Elizabeth Page, a fourth-grade teacher on the pilot team, said teachers piloted each program for six to eight weeks and used a rubric-based review to compare materials. Staff highlighted Benchmark Advance's vertical alignment (the district emphasized consistent knowledge strands across grades) and its included intervention and ELL-aligned resources.

School leaders outlined a multi-part implementation plan: an extended late start day on April 7 to begin work with the curriculum, two full professional-development days May 28'29 for Stevenson and Larson teachers provided by the curriculum vendor, embedded coaching from the company paired with district instructional coaching, and ongoing late-start days next year for deeper work.

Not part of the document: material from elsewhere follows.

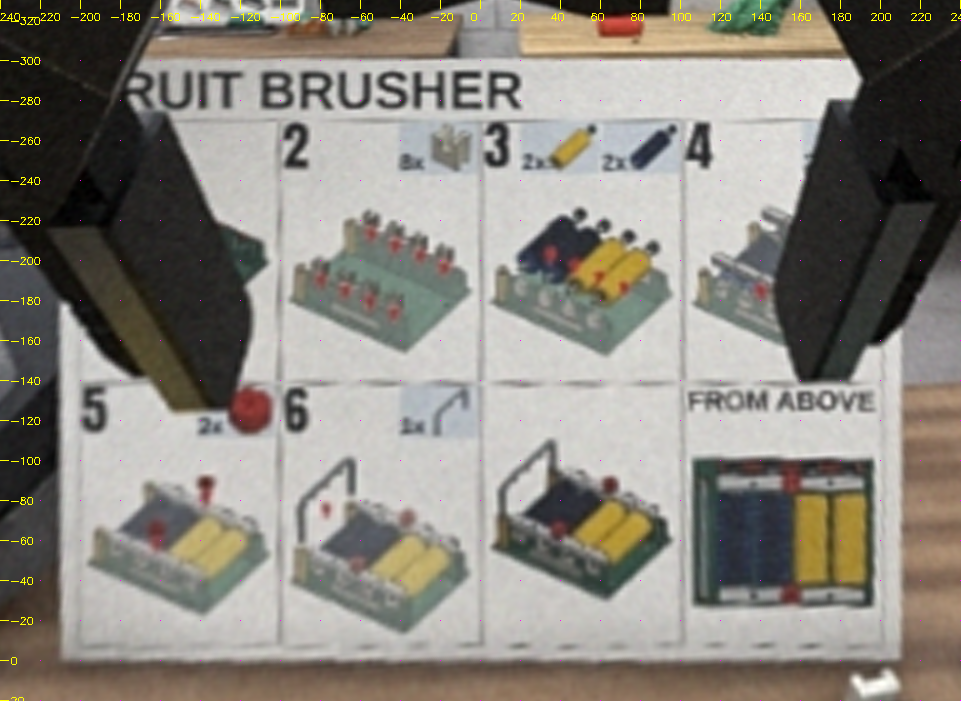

At the end of the first year the district will solicit teacher feedback to identify needed supports and adjustments.

Board members asked about support for students who transfer into the district midyear and about alignment with sixth-grade instruction. Presenters said Benchmark Advance includes intervention components and most knowledge-building units align to Ohio standards; the district plans to review middle-grade alignment after a year of K'5 implementation and add supports where needed. Presenters repeatedly said teachers would follow the scope and sequence but also exercise professional judgment when students require different pacing or supplemental instruction.

The board did not take a formal vote on a purchase or final adoption of the curriculum during this meeting; the presentation described the recommendation and implementation timeline and the board discussed next steps.

What happens next: staff will implement the planned PD this spring, provide coaching during the first year, and report back with feedback and any requested adjustments after the initial implementation year.